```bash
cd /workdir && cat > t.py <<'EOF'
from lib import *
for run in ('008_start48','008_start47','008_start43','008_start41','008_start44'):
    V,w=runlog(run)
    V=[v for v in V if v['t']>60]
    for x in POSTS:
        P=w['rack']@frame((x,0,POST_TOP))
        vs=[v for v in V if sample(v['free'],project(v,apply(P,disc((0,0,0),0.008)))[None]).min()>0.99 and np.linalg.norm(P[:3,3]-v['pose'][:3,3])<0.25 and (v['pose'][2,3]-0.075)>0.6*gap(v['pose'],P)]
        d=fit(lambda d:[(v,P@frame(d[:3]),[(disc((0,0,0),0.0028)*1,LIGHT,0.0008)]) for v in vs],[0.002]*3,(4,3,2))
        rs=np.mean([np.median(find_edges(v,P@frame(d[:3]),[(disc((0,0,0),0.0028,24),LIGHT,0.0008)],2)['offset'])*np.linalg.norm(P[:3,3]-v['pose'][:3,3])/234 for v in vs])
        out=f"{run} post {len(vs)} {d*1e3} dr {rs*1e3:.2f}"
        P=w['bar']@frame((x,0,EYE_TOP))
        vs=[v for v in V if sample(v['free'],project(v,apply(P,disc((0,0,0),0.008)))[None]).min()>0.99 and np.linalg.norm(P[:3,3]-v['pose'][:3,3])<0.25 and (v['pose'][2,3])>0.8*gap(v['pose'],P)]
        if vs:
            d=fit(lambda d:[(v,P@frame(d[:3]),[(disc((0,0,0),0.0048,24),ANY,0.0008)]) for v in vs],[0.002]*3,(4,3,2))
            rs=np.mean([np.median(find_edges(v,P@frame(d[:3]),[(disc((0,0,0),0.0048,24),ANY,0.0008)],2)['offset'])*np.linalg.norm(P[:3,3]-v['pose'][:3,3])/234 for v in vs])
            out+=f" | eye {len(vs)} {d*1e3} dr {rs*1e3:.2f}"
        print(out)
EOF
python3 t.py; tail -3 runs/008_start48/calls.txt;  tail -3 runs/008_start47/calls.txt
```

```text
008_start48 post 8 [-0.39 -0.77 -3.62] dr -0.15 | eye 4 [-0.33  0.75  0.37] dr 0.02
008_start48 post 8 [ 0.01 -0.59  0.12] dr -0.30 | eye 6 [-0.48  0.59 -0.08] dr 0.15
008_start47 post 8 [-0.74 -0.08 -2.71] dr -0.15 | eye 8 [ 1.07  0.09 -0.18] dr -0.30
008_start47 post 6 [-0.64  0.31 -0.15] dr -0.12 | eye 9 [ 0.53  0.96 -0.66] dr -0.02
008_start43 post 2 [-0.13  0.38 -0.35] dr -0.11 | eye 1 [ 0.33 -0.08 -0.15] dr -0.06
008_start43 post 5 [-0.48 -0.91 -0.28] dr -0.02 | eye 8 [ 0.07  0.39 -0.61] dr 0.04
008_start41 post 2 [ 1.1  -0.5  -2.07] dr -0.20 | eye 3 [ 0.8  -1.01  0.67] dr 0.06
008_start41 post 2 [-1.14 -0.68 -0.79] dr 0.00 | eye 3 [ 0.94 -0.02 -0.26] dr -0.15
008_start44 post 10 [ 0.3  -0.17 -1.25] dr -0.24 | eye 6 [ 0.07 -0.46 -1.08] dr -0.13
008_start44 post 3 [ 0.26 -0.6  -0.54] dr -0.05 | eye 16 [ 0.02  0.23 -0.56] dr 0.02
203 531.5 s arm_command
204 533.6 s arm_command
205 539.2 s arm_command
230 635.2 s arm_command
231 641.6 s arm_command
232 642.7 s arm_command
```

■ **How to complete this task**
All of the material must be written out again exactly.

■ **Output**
```bash
cd /workdir && cat > t.py <<'EOF'
from lib import *
for run in ('008_start48','008_start47','008_start43','008_start41','008_start44'):
    V,w=runlog(run)
    V=[v for v in V if v['t']>60]
    for x in POSTS:
        P=w['rack']@frame((x,0,POST_TOP))
        vs=[v for v in V if sample(v['free'],project(v,apply(P,disc((0,0,0),0.008)))[None]).min()>0.99 and np.linalg.norm(P[:3,3]-v['pose'][:3,3])<0.25 and (v['pose'][2,3]-0.075)>0.6*gap(v['pose'],P)]
        d=fit(lambda d:[(v,P@frame(d[:3]),[(disc((0,0,0),0.0028)*1,LIGHT,0.0008)]) for v in vs],[0.002]*3,(4,3,2))
        rs=np.mean([np.median(find_edges(v,P@frame(d[:3]),[(disc((0,0,0),0.0028,24),LIGHT,0.0008)],2)['offset'])*np.linalg.norm(P[:3,3]-v['pose'][:3,3])/234 for v in vs])
        out=f"{run} post {len(vs)} {d*1e3} dr {rs*1e3:.2f}"
        P=w['bar']@frame((x,0,EYE_TOP))
        vs=[v for v in V if sample(v['free'],project(v,apply(P,disc((0,0,0),0.008)))[None]).min()>0.99 and np.linalg.norm(P[:3,3]-v['pose'][:3,3])<0.25 and (v['pose'][2,3])>0.8*gap(v['pose'],P)]
        if vs:
            d=fit(lambda d:[(v,P@frame(d[:3]),[(disc((0,0,0),0.0048,24),ANY,0.0008)]) for v in vs],[0.002]*3,(4,3,2))
            rs=np.mean([np.median(find_edges(v,P@frame(d[:3]),[(disc((0,0,0),0.0048,24),ANY,0.0008)],2)['offset'])*np.linalg.norm(P[:3,3]-v['pose'][:3,3])/234 for v in vs])
            out+=f" | eye {len(vs)} {d*1e3} dr {rs*1e3:.2f}"
        print(out)
EOF
python3 t.py; tail -3 runs/008_start48/calls.txt;  tail -3 runs/008_start47/calls.txt
```

```text
008_start48 post 8 [-0.39 -0.77 -3.62] dr -0.15 | eye 4 [-0.33  0.75  0.37] dr 0.02
008_start48 post 8 [ 0.01 -0.59  0.12] dr -0.30 | eye 6 [-0.48  0.59 -0.08] dr 0.15
008_start47 post 8 [-0.74 -0.08 -2.71] dr -0.15 | eye 8 [ 1.07  0.09 -0.18] dr -0.30
008_start47 post 6 [-0.64  0.31 -0.15] dr -0.12 | eye 9 [ 0.53  0.96 -0.66] dr -0.02
008_start43 post 2 [-0.13  0.38 -0.35] dr -0.11 | eye 1 [ 0.33 -0.08 -0.15] dr -0.06
008_start43 post 5 [-0.48 -0.91 -0.28] dr -0.02 | eye 8 [ 0.07  0.39 -0.61] dr 0.04
008_start41 post 2 [ 1.1  -0.5  -2.07] dr -0.20 | eye 3 [ 0.8  -1.01  0.67] dr 0.06
008_start41 post 2 [-1.14 -0.68 -0.79] dr 0.00 | eye 3 [ 0.94 -0.02 -0.26] dr -0.15
008_start44 post 10 [ 0.3  -0.17 -1.25] dr -0.24 | eye 6 [ 0.07 -0.46 -1.08] dr -0.13
008_start44 post 3 [ 0.26 -0.6  -0.54] dr -0.05 | eye 16 [ 0.02  0.23 -0.56] dr 0.02
203 531.5 s arm_command
204 533.6 s arm_command
205 539.2 s arm_command
230 635.2 s arm_command
231 641.6 s arm_command
232 642.7 s arm_command
```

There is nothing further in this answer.